Monaco resident Jim Ratcliffe is expanding his INEOS empire into China, signing three separate deals with state-backed China Petroleum and Chemical Corporation, which are expected to make a combined turnover of €10 billion from seven tonnes of capacity.
Jim Ratcliffe’s rags to riches story of growing up in a Manchester, England council estate to becoming the UK’s richest man are the stuff of legend. His company, INEOS, a chemical company, proclaims on their website that their “products touch every aspect of modern-day life”, and now they are expanding ever further.
The Monaco-based tycoon is making the news again, this time for the signing of three deals with China Petroleum and Chemical Corporation (SINOPEC) worth an estimated €7 billion.
The deals include INEOS acquiring a 50% stake in Shanghai SECCO Petrochemical Compnay (SECCO), a subsidiary of SINOPAEC. SECCO at present has a production capability of 4.2 millon tonnes of petrochemicals in its 200 hectare facility producing substances such as ethylene, propylene styrene and benzene amongst others.
INEOS has also agreed to set up a new 50-50 project alongside SINOPEC to increase production capacity of up to 1.2 million tonnes of Acrylonitrile butadiene styrene (ABS), a thermoplastic polymer, to meet China’s demands.
Finally, the two companies will create another 50-50 venture to build a 500,000 high density poly ethylene (HDPE) plant in Tianjin. The hopes are that this is only the first jointly-built plant and that two additional factories will be built in the near future. The Tianjin plan is expected to go online in late 2023.

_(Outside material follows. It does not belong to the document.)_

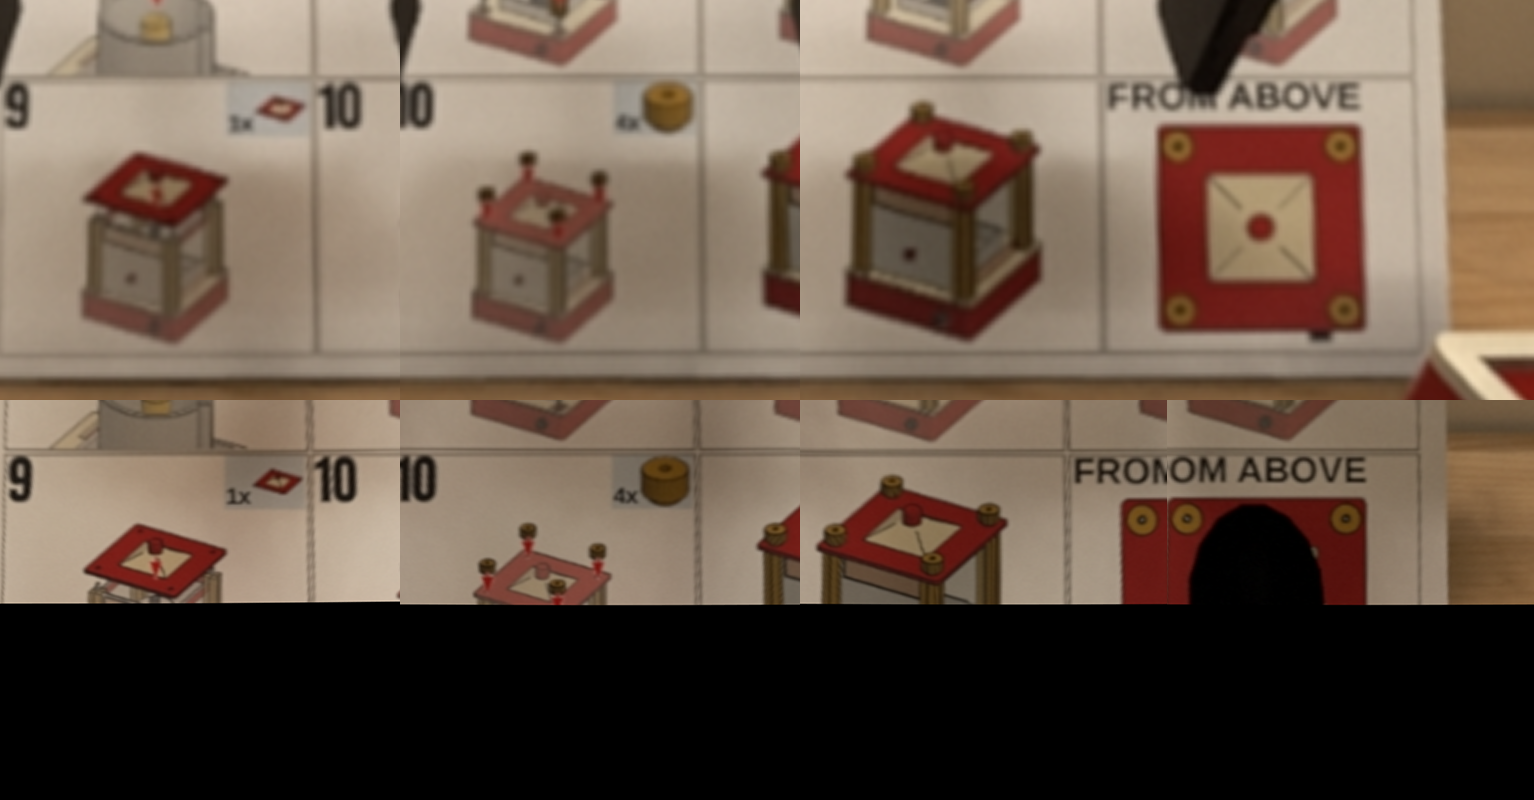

INEOS and SINOPEC already work together since the acquisition of BP’s acetyls and aromatics business in January 2021.
“These agreements significantly reshape INEOS’ petrochemical production and technology in China,” said Ratcliffe. “We are pleased to make these major investments with SINOPEC in areas that provide the best growth opportunities for both companies. Both parties recognise the potential for closer collaboration across a number of other areas as we look ahead.”
Each transaction is anticipated to be finished before the end of 2022. They will be financed through a combination of internal cash resources and external financing.